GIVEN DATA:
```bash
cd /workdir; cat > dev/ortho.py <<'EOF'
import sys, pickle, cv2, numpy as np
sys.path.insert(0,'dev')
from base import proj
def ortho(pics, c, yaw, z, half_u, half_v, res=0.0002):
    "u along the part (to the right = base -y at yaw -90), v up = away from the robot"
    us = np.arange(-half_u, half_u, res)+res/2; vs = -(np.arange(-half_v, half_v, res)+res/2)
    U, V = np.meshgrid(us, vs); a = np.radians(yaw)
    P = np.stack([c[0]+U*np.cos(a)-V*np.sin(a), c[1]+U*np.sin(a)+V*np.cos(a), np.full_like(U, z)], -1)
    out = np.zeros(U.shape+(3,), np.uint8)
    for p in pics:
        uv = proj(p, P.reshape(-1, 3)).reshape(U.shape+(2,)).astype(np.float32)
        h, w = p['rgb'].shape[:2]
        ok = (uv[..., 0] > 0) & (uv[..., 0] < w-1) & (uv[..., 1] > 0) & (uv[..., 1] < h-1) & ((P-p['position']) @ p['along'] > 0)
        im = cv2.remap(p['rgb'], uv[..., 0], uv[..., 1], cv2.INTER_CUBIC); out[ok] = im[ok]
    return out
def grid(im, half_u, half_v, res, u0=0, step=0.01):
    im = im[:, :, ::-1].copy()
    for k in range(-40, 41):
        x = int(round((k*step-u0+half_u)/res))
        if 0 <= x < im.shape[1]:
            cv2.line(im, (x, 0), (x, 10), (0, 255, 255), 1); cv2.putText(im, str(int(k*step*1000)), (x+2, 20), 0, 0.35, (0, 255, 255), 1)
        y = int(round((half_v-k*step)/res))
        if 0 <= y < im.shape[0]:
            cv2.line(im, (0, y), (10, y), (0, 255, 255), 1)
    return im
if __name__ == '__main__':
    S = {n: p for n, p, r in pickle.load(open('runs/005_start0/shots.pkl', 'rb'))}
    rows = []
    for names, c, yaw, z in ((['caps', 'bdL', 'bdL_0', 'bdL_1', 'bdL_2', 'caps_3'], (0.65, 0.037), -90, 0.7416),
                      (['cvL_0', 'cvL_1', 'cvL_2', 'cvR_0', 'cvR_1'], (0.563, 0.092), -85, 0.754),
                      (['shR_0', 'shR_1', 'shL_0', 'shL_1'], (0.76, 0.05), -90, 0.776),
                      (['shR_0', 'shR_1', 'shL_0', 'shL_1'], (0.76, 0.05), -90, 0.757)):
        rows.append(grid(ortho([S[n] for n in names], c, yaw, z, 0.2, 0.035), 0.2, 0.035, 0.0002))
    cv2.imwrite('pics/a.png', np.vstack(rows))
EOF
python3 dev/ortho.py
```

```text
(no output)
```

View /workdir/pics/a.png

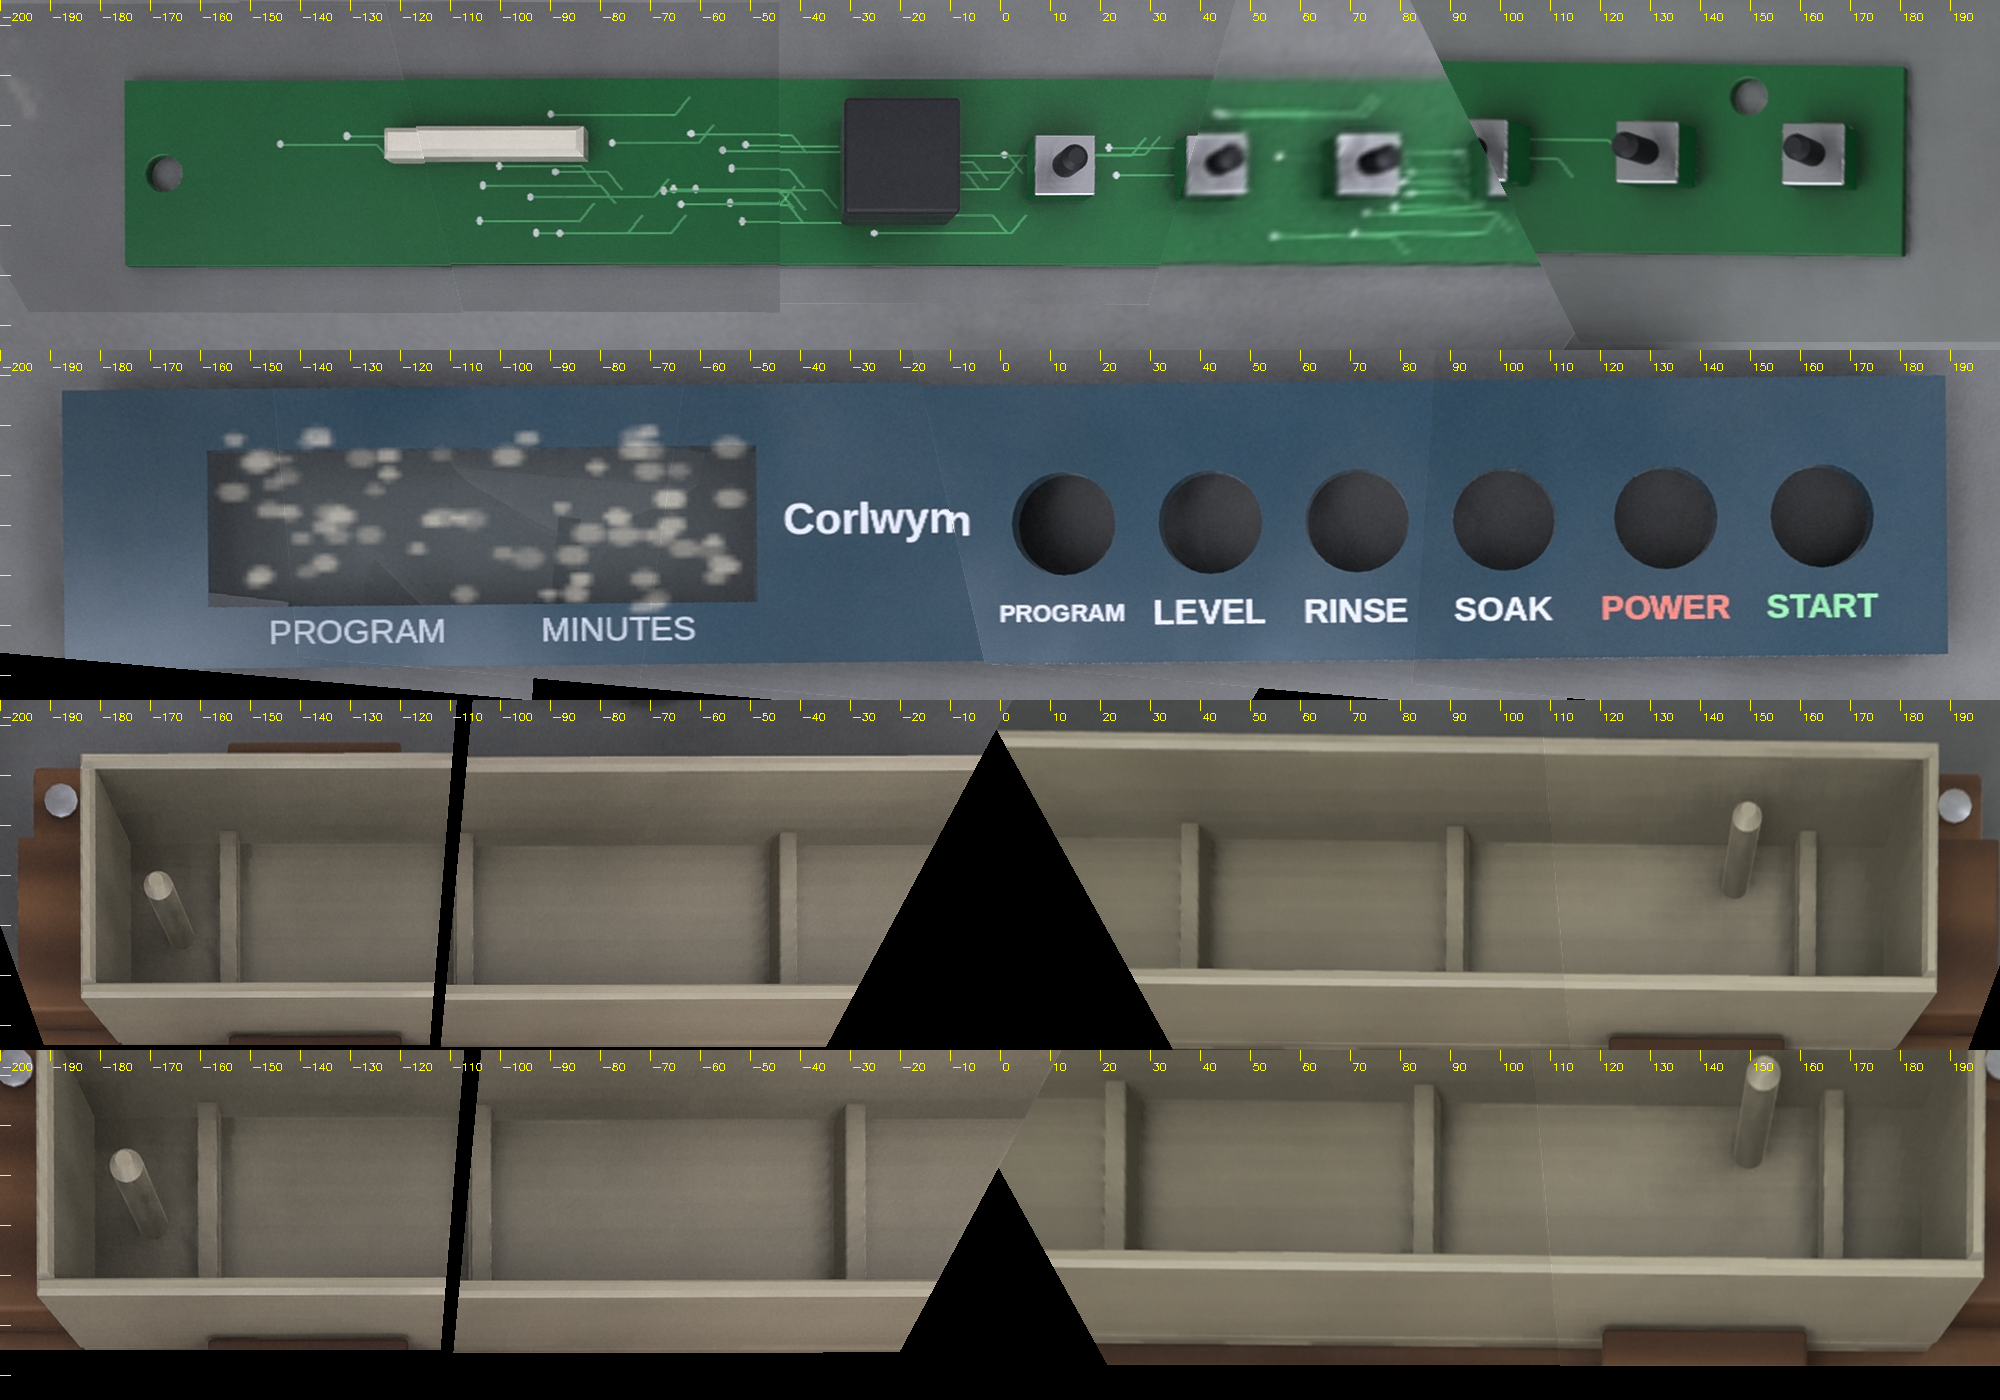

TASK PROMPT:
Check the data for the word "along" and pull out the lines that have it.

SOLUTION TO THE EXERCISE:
    "u along the part (to the right = base -y at yaw -90), v up = away from the robot"
        ok = (uv[..., 0] > 0) & (uv[..., 0] < w-1) & (uv[..., 1] > 0) & (uv[..., 1] < h-1) & ((P-p['position']) @ p['along'] > 0)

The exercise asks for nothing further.